Этой весной мне пришлось по случаю держать в руках телеграммы, которыми в последние предвоенные дни обменивались главы европейских царствующих домов, и в милейших «dear Nicky» и «dear Georgie», в этом привычном семейном куковании за часы до того, как все рухнет и посыплется, есть какая-то особая жуть – кажется, что не приятные черно-белые люди запустили маховик современности, а она сама вырвалась из рук и пошла, пожирая версты и жизни.
Блоковские стихи написаны после своего рода наводки на резкость – изнутри этой самой внезапно наступившей современности, о чем там и сказано аршинными, если не огненными, буквами. Петроградское небо мутилось дождем, две недели назад столица была спешно переименована, – бург с его немецким привкусом пришлось заменить на – град, громили немецкие лавки, топили в Мойке бронзовых коней, украшавших немецкое посольство, пятнадцатилетнему Косте Вагенгейму сменили фамилию на Вагинов, с нею он всю жизнь и проходил. О таком в стихах нет, в первой публикации они называются «На фронт» и начинаются как документ, как прямой перевод из реальности в текстовый формат. 30 августа Блок записывает: «Мы обедаем у мамы в Петергофе. – Эшелон уходил из Петергофа – с песнями и ура». Через день, 1 сентября, было написано «Петроградское небо», которое значило тогда что угодно, только не привычный нам текст о последних минутах старого мира.
Странным образом эти блоковские стихи и становятся собой (тем, к чему мы привыкли) лишь в ретроспекции, во взгляде, обращенном назад из точки сегодняшнего стояния, когда все уже совершилось и читатель слишком хорошо знает, что было дальше. Здесь что-то вроде входа в тоннель, здесь начало дуги, по ту сторону которой стоят мандельштамовские «Стихи о неизвестном солдате», накануне предыдущей войны подводящие итог оптовым смертям первой. Это своего рода постскриптум к блоковскому тексту, но написанный уже на языке нового века, предельно сгущенный, но имеющий дело с тем же материалом. Дождь, неприветливый сеятель, идет в 1937-м поверх дождя из августа 14-го, лесистые крестики, что метили/Океан или клин боевой, – эхо тех дождливых полей. «И тихонько крестилась рука».
Блоковские стихи и сами работают как эхо, продолжая себя из строфы в строфу путем повторов и ауканья – опорные слова подхватываются здесь, на очень небольшом пространстве, не раз и не два. Блок говорит где-то об устройстве стихотворения примерно так: стихотворный текст вроде покрывала, растянутого на остриях нескольких слов, сияющих как звезды, ради них-то все и делается. В истории с «Петроградским небом» эти главные слова как бы не в силах не возвращаться, не возникать снова и снова.

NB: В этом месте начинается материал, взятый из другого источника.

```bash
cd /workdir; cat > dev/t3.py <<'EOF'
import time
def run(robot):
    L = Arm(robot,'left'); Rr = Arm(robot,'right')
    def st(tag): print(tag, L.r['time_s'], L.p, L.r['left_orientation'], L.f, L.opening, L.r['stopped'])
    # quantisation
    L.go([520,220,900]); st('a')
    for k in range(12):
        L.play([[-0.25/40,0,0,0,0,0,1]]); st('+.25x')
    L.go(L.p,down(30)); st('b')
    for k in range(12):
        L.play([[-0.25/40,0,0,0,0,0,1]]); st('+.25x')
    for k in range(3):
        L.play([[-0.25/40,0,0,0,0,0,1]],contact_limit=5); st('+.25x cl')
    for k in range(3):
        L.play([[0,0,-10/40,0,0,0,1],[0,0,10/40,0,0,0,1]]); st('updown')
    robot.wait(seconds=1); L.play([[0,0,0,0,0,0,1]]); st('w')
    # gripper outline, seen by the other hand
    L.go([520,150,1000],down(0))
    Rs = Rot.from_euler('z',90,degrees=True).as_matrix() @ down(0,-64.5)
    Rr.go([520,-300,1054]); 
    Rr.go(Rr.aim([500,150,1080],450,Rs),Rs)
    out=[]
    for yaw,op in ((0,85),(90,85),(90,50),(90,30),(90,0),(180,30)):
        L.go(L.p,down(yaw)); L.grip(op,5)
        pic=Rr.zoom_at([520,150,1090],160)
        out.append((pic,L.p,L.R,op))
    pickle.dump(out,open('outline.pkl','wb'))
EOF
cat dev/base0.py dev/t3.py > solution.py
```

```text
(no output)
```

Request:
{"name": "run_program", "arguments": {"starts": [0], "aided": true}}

И это не только «ура», повторенное здесь трижды: ура вроде как и положено самовоспроизводиться; сюда же и «пора» (разобраться с противником, видимо), выделенное в тексте стихотворения курсивом. Подхваты – что-то вроде сетки, по которой вкось движется текст; начальное поступательное «взвод за взводом и штык за штыком» – и наклонная штриховка, похожая на дождь, продолжается с каждой новой вводной. Почти каждому слову мало прозвучать один раз; за «тучами в крови» непременно возникнет «под черною тучей горнист заиграл», полям соответствуют поля, на «жаль» отвечает жалость, всему сущему есть рифма, все повторяется не единожды, старый мир напоследок сам себя окликает. Рожок, который военною славой заплакал, – родственник военной флейте, державинскому снигирю. Галицийские кровавые поля пришли прямиком из Жуковского: «Англичанин разбит, англичанин бежит/ С Анкрамморских кровавых полей», и в патриотическом стихотворении это выглядит как странноватое «мальбрук в поход собрался» – так, словно автор не вполне властен над собственным текстом и стихотворение пишется само собой, перескакивая с одного опорного камушка на другой, и его предчувствия и выводы не имеют ничего общего с блоковскими.
Эти стихи, повторюсь, вроде как принято воспринимать как «антивоенные» – так, словно весть о гибели была заложена в них с самого начала; словно наше школьное знание о том, чем все это кончится, уже было доступно Блоку 1 сентября 1914-го. Эта аберрация естественна, и дело не только в том, что мы прочно отучены радоваться любой войне, и русская патриотическая – другой не было – лирика первых военных месяцев, от Кузмина и Георгия Иванова до Сологуба и Городецкого, вызывает острое чувство неловкости.